Мебель стала на курьих ножках, ни встать, ни сесть. Посуда стала стилизованная, за ручку чашки не возьмешь наработанной рукой, сразу выскользнет, ибо ручка эта сделана в виде причудливого завитка, а донышко у чашки с копейку. Знай смотри, как поставить, да еще чтобы при этом она не опрокинулась на полированный стол. А если человеку 70–80 лет? Он не может подняться без посторонней помощи с этих прекрасных стульев и кресел, он не может сесть за стол, ибо этот стол ниже поясницы. Он не может взять эту чашку, ибо руки у него уже не гнутся. Он не может лечь в современную постель, ибо матрас в ней поролоновый, теряющий эластичность через 2–3 месяца после покупки. Конский волос, пружинивший и не умирающий в своей эластичности, можно найти только в гнездах степных птиц.

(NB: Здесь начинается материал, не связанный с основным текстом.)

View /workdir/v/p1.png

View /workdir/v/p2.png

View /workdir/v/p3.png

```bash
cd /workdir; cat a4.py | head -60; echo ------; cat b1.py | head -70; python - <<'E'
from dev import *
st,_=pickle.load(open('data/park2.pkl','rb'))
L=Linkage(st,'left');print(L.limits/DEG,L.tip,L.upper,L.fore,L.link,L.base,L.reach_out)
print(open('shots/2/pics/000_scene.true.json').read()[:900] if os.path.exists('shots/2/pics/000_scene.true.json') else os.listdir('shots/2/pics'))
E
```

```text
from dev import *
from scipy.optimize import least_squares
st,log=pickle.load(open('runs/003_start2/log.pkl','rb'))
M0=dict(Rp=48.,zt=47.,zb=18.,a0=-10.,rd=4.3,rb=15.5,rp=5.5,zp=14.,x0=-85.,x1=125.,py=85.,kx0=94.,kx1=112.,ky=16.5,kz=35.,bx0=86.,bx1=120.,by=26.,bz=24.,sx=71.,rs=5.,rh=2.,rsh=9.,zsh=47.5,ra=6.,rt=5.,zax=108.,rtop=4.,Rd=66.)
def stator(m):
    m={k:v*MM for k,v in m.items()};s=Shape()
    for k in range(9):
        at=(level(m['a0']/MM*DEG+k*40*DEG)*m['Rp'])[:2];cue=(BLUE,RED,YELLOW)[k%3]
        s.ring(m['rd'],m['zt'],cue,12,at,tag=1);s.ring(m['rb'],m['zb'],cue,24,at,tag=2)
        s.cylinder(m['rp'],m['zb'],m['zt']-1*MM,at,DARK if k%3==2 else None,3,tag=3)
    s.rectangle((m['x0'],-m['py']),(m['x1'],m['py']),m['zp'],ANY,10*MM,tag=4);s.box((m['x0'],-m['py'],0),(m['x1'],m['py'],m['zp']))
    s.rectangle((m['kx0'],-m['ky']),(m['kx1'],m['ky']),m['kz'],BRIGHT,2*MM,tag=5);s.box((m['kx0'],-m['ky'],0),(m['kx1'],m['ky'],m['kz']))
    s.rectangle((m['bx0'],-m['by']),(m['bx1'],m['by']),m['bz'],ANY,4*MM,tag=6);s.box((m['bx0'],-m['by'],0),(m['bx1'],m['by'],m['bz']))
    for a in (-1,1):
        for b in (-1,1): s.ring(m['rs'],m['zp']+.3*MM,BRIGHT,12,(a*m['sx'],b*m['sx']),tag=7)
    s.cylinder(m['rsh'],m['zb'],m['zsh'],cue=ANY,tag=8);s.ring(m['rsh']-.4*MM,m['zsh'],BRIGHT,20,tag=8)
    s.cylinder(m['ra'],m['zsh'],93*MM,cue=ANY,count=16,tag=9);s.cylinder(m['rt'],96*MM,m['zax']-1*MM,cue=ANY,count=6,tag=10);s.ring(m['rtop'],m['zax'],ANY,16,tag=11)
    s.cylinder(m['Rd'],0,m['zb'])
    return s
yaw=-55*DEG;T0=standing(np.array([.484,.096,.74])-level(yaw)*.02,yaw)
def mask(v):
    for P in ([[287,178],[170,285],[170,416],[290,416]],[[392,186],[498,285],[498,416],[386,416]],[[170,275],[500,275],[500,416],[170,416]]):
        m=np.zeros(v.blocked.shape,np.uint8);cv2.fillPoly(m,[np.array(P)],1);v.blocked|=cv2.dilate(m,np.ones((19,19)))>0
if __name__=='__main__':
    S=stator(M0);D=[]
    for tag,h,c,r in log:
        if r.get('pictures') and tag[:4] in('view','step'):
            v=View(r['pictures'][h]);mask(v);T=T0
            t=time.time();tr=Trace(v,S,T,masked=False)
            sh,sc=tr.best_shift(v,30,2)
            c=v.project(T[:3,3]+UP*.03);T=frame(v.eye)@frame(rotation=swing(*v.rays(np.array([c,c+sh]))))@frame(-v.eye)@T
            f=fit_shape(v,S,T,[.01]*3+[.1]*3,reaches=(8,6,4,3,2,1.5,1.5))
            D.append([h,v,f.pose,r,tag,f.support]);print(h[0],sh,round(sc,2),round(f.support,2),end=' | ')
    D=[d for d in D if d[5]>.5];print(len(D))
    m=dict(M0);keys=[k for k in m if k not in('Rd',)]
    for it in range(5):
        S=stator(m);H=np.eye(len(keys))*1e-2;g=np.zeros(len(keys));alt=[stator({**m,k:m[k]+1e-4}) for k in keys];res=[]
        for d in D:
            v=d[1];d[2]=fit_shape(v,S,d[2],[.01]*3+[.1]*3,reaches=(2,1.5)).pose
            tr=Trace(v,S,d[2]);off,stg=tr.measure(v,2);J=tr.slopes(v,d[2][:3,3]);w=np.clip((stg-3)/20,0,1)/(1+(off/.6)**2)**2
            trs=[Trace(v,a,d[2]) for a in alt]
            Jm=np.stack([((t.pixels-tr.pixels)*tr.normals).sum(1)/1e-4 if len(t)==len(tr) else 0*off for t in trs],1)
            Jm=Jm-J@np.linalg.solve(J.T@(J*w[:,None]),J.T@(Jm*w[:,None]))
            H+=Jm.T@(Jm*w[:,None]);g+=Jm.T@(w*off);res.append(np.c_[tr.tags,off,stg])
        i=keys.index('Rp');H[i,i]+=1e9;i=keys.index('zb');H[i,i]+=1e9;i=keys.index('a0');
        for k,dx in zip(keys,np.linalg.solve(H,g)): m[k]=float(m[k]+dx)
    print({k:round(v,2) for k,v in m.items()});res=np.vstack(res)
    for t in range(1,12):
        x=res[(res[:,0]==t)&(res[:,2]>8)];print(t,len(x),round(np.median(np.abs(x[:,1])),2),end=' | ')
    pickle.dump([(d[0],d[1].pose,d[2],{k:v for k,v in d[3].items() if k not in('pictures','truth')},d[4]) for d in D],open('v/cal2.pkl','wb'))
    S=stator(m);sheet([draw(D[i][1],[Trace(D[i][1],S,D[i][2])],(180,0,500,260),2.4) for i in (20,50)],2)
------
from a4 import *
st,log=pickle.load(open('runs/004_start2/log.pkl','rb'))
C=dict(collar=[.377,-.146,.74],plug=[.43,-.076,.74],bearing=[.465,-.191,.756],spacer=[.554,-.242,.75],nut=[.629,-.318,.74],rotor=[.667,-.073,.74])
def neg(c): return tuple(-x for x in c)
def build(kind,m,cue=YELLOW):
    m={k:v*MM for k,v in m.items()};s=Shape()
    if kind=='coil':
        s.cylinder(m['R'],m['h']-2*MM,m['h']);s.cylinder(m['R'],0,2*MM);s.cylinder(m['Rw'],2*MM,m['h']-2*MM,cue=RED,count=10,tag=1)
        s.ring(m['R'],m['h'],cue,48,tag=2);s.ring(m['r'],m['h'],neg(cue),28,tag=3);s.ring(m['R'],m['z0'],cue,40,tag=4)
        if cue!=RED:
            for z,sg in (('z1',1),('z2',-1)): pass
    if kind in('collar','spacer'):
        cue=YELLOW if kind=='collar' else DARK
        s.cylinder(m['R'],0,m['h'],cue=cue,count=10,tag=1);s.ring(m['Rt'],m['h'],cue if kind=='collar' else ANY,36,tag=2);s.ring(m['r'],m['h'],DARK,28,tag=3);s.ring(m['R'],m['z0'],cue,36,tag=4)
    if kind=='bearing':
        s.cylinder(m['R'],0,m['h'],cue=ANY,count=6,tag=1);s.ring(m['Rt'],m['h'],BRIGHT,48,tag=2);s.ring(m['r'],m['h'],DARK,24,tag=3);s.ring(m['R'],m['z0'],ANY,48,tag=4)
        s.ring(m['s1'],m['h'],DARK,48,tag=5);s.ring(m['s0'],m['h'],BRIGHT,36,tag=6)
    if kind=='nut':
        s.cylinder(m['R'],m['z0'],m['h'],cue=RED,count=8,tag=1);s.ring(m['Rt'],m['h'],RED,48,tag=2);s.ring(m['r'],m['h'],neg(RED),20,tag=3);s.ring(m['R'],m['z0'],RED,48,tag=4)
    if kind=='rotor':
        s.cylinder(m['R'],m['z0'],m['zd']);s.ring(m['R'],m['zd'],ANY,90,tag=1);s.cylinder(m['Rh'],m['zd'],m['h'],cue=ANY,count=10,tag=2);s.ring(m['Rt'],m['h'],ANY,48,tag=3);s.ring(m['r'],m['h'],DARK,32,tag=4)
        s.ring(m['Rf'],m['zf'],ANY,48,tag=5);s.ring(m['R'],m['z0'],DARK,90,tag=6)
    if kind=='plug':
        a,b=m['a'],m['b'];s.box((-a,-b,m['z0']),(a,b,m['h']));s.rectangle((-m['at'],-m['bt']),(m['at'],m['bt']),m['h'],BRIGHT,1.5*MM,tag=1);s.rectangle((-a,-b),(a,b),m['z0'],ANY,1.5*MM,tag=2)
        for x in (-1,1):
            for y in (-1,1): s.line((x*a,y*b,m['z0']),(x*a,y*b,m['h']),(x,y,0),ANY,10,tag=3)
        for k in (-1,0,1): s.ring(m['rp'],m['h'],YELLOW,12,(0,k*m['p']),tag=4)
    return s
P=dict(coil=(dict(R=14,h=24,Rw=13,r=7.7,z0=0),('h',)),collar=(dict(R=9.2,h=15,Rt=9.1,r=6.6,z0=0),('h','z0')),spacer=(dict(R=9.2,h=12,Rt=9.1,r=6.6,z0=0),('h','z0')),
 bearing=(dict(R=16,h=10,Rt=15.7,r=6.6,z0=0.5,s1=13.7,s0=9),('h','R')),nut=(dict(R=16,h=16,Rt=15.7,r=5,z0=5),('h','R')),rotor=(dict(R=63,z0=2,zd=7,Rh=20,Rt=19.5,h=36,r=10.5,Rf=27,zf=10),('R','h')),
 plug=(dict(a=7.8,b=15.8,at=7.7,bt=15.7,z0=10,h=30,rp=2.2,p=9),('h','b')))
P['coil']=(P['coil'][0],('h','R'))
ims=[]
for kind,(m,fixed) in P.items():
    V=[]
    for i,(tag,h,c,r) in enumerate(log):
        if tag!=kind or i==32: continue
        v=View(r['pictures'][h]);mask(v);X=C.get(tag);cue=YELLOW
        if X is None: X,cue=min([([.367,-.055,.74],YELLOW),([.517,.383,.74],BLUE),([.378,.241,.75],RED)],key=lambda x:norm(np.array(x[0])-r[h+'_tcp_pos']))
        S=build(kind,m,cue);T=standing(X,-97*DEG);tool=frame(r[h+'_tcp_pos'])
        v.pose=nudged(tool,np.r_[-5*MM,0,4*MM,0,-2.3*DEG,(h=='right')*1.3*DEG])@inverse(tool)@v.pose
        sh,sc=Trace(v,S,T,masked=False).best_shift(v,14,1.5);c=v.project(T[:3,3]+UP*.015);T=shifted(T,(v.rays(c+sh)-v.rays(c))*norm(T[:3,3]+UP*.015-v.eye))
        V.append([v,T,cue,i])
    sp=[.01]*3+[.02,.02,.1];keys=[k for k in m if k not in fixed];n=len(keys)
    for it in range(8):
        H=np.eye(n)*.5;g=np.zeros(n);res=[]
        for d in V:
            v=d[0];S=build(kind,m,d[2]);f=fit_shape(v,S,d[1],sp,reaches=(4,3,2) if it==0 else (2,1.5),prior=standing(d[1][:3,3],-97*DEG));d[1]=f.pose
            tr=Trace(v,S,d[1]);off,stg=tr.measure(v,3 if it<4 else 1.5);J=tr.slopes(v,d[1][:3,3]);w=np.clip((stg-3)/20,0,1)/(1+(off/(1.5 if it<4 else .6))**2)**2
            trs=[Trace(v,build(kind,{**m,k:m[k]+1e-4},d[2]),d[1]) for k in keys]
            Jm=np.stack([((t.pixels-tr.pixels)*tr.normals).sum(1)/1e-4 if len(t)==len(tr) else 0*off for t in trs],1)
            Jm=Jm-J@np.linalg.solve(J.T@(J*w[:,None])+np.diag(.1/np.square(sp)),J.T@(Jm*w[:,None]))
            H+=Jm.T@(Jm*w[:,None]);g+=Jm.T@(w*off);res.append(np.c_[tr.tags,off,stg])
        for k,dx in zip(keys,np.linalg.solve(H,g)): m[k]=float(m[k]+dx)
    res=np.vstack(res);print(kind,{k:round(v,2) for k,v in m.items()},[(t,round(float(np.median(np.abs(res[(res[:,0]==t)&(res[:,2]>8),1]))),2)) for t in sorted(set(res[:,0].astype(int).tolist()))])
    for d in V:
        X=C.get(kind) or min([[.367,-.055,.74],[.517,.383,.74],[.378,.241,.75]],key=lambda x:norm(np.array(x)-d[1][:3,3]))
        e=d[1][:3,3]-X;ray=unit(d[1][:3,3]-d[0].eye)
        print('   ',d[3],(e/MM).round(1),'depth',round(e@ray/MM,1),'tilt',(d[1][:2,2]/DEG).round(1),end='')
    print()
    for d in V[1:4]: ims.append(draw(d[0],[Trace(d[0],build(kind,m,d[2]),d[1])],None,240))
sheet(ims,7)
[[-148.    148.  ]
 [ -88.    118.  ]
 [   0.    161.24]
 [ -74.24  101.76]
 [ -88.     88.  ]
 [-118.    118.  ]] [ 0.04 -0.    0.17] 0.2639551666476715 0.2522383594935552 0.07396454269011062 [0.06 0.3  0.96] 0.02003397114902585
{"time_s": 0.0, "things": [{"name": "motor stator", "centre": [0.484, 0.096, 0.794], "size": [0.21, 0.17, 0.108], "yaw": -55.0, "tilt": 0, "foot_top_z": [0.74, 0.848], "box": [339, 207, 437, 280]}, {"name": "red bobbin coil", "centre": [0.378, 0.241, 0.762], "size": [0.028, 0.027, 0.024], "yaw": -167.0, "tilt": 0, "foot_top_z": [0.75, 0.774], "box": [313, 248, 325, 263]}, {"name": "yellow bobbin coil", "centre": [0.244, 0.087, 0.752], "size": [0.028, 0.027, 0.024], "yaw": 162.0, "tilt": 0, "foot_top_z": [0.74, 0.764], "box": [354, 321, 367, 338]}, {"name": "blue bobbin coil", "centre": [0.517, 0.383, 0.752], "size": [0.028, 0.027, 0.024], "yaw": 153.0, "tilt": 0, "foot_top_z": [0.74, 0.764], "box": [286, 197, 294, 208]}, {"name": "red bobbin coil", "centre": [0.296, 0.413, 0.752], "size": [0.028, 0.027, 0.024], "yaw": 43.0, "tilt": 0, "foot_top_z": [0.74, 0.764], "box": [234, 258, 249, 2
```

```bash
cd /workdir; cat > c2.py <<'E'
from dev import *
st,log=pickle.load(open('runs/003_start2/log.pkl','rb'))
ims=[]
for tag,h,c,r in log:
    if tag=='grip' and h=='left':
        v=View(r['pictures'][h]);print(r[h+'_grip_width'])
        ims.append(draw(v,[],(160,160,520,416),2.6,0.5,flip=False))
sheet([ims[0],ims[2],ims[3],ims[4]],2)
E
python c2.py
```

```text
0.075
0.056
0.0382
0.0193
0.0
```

Зато одежда, особенно женская, стала одно удобство. Пресловутые брюки. Брюки на всех — на старых и молодых, на толстых и тонких, на красивых и некрасивых, на стройных и горбатых. Прелестные юные девушки, которые по современным возможностям должны были бы ходить в шелке и кружевах, оттеняющих их женственность, их миловидность, ходят в мятой, залатанной, выцветшей дерюге, именуемой джинсами! Если бы они видели себя со стороны — длинноногие, долговязы, с распущенными по плечам волосами, какими они предстают перед уличной толпой! Но чувства самокритики у них нет: они любят моду, еще раз моду, одну только моду.

* * *

Какая суровая Волга! Ветер, тучи. Волна, крутая, словно на море. А потом в ясный, солнечный день необъятный простор на лугу, разливанное море цветов: ромашки, колокольчики, лютики, раковые шейки, медвежье ухо, донник белый и желтый, тысячелистник, таволожка и какие-то беленькие цветочки, мельчайшие, еле видные глазом, но такие душистые, что сердцу делается больно… И ты… Песня песней тебе, твоей доброте, твоей ласке, терпению…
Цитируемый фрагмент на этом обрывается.